La Universidad Nacional de Villa María celebra un nuevo aniversario de crecimiento y compromiso con la educación pública, reivindicando su vocación de cambiar vidas y comunidades.
Generaciones de villamarienses soñaron la revolución educativa, social y cultural que comenzó a materializarse el 19 de abril de 1995, con la promulgación de la Ley N° 24.484 que dio origen a la tercera universidad pública de la provincia de Córdoba.
El nacimiento de la UNVM transformó para siempre a la ciudad, que se consolidó como un polo académico, una usina de profesionales y un espacio cada vez más cosmopolita.
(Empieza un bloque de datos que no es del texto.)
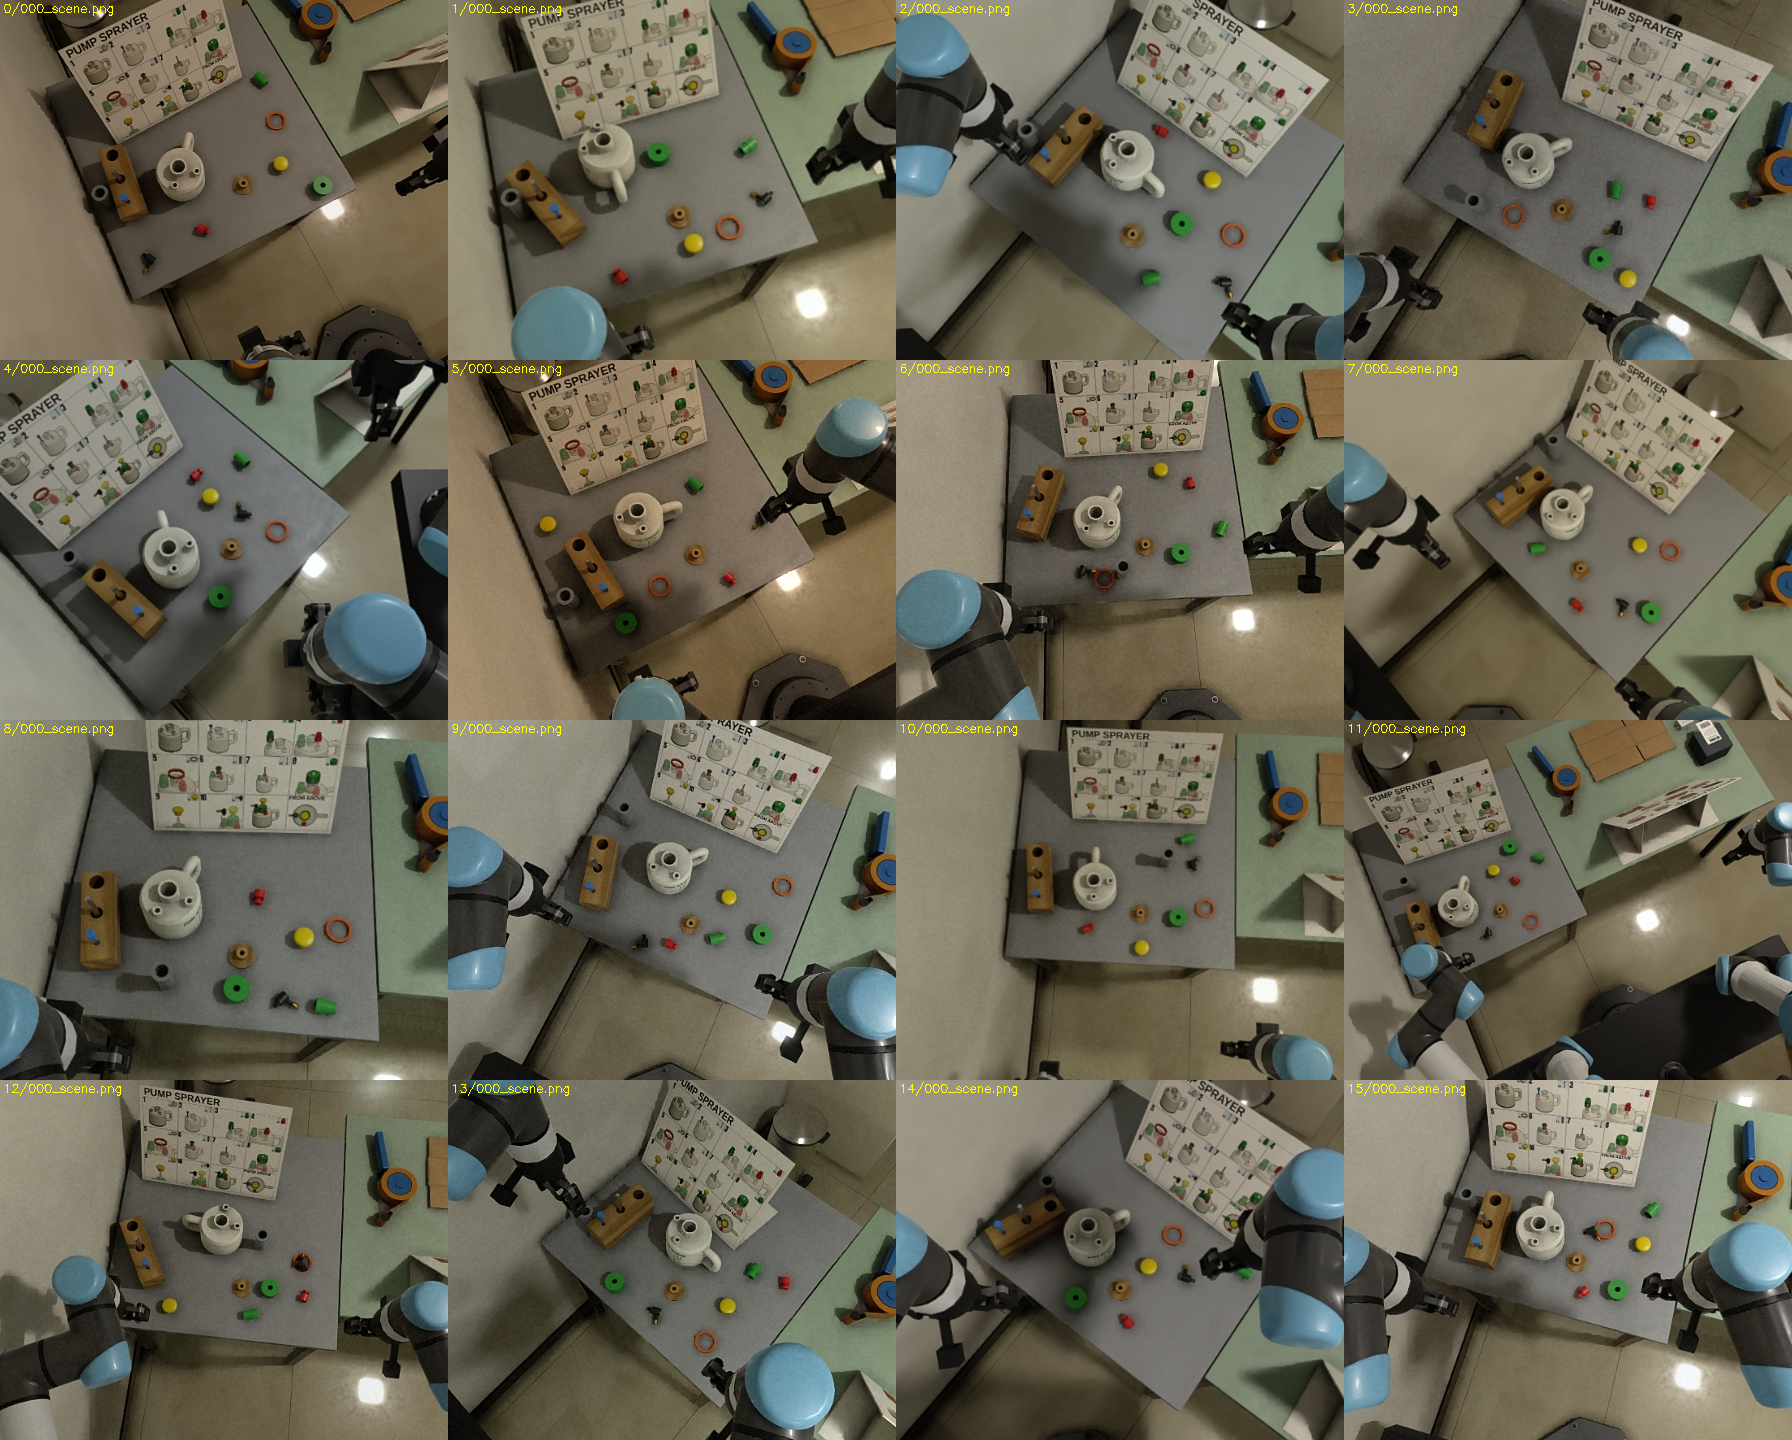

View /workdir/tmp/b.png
Su desarrollo potenció la generación y socialización del conocimiento, amplió el acceso a la educación superior y creó nuevas oportunidades de formación, investigación y extensión en permanente vínculo con la comunidad.
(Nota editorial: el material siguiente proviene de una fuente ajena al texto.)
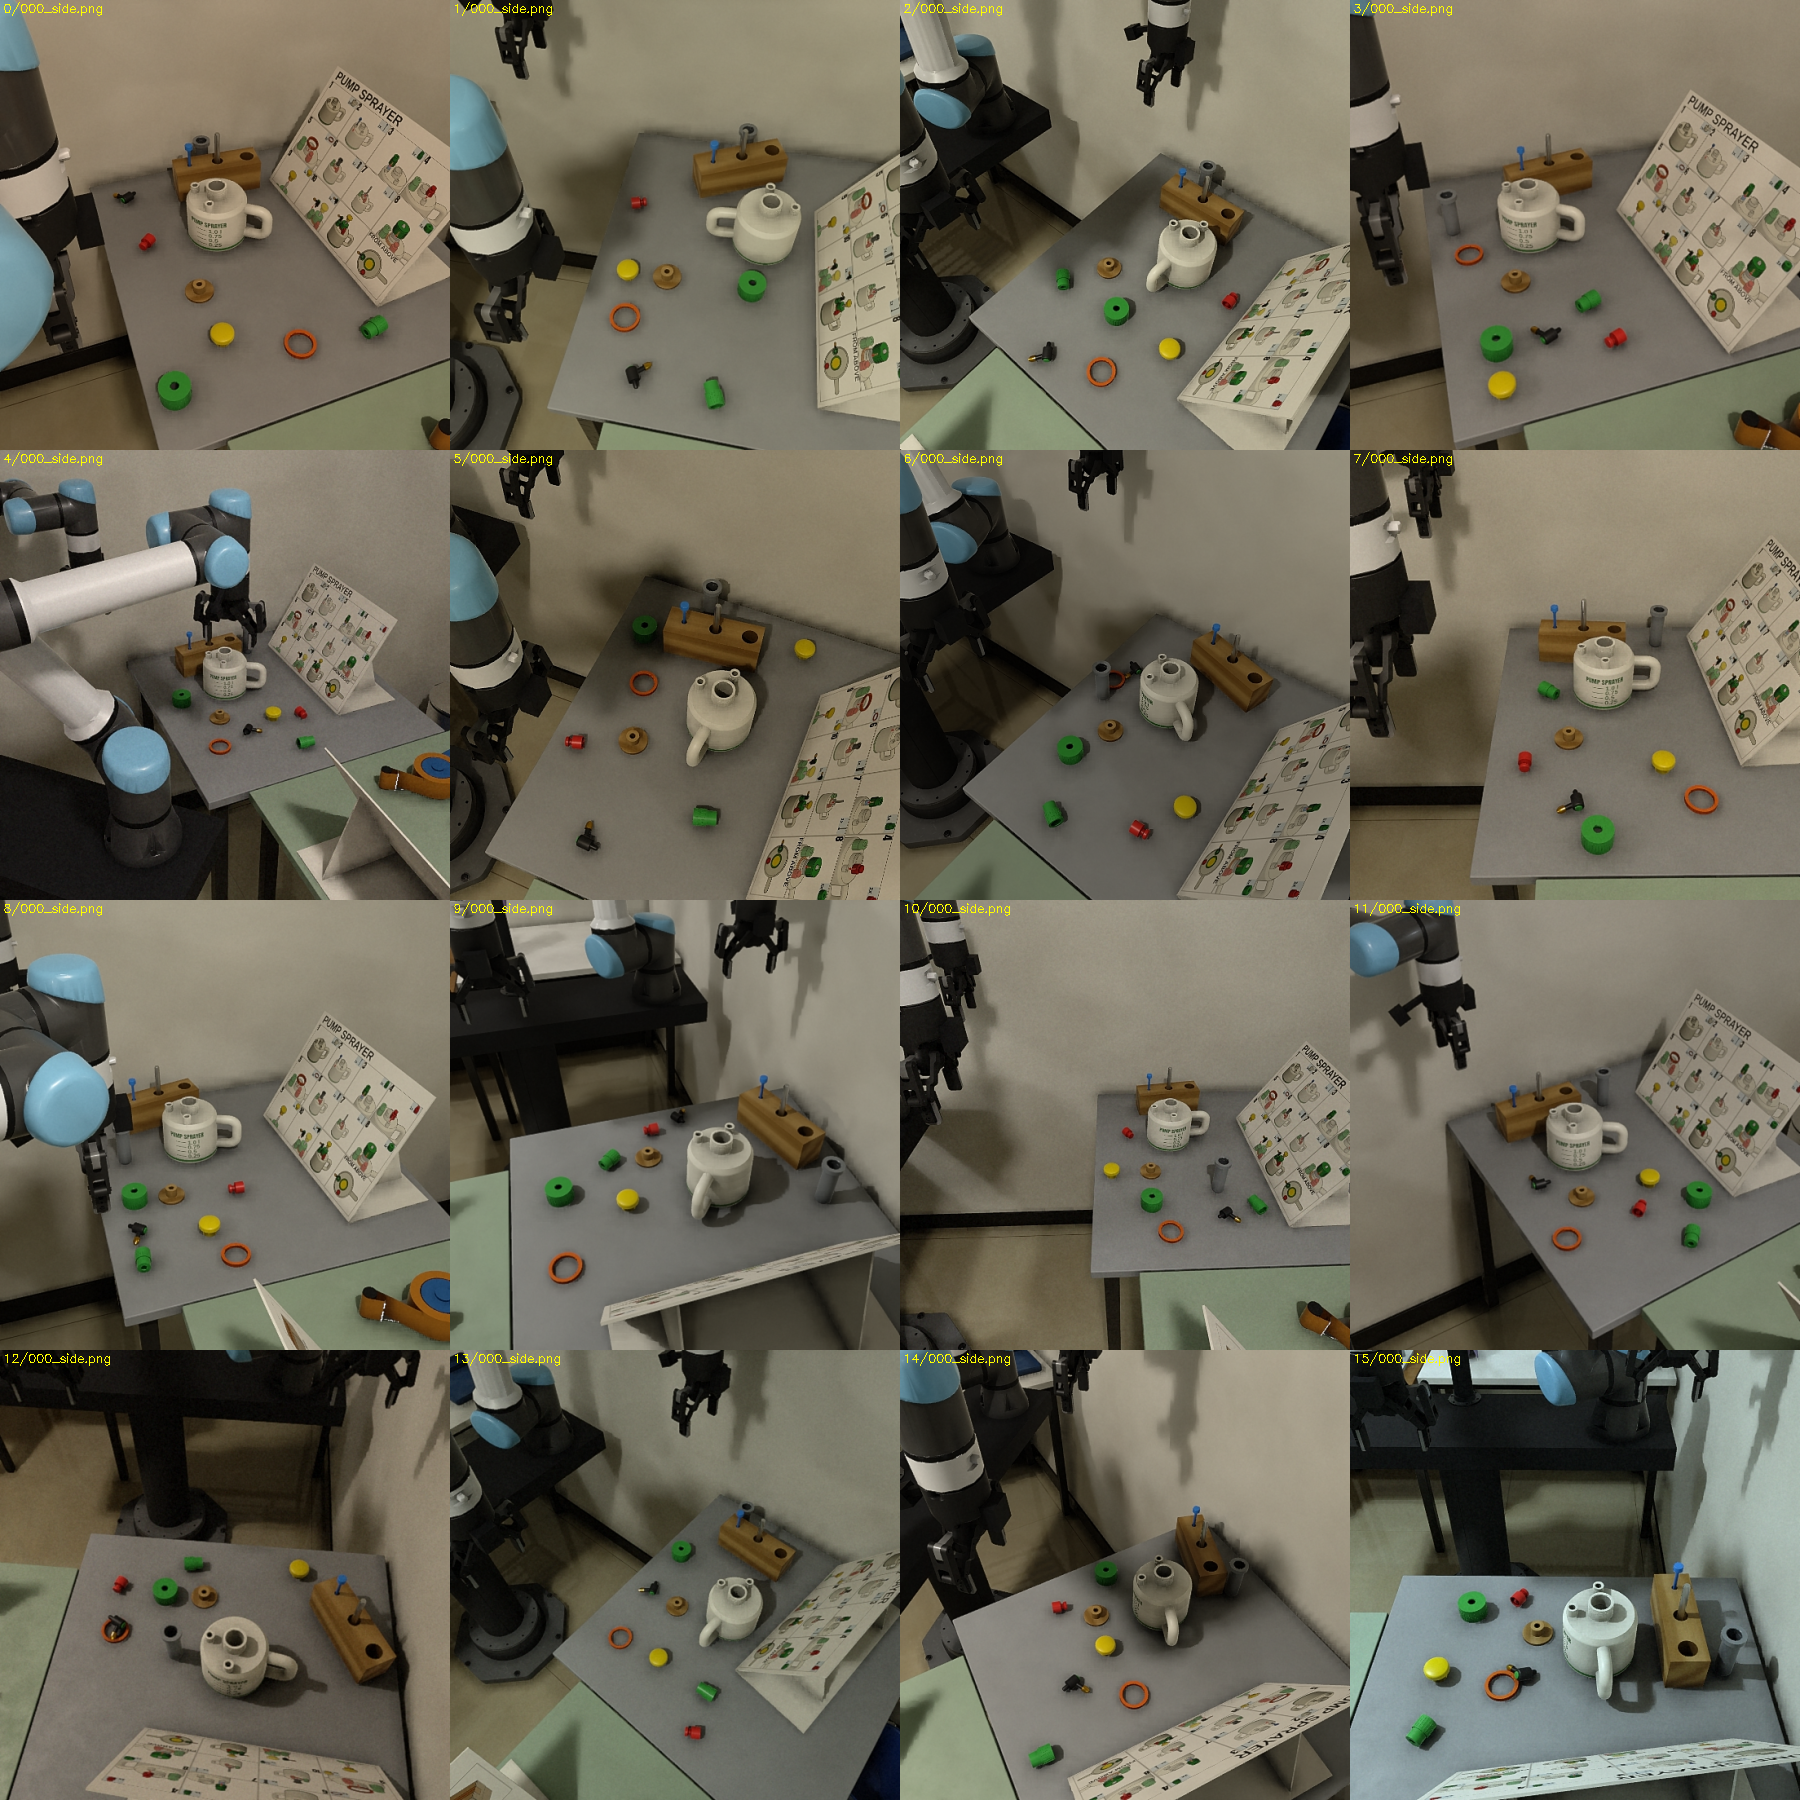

“Cada 19 de abril nos invita no solo a celebrar, sino también a reflexionar. Llegamos al aniversario N° 31 en un momento complejo para todo el sistema universitario, pero satisfechos por la evolución y la consolidación institucional”, afirmó el rector Luis Negretti.
La historia de la UNVM está llena de orgullo. Este proyecto educativo ha demostrado lo esencial de su existencia al consolidarse como una institución clave para el desarrollo educativo, científico, cultural y productivo de la región.
Incrementó sostenidamente su matrícula, desarrolló infraestructura e incorporó equipamiento acorde a sus necesidades, amplió su propuesta académica y dinamizó las economías locales. Siempre con una premisa clara: sostener la calidad y fortalecer lazos genuinos con la región a través de las ciencias, las artes, las buenas prácticas y el compromiso social.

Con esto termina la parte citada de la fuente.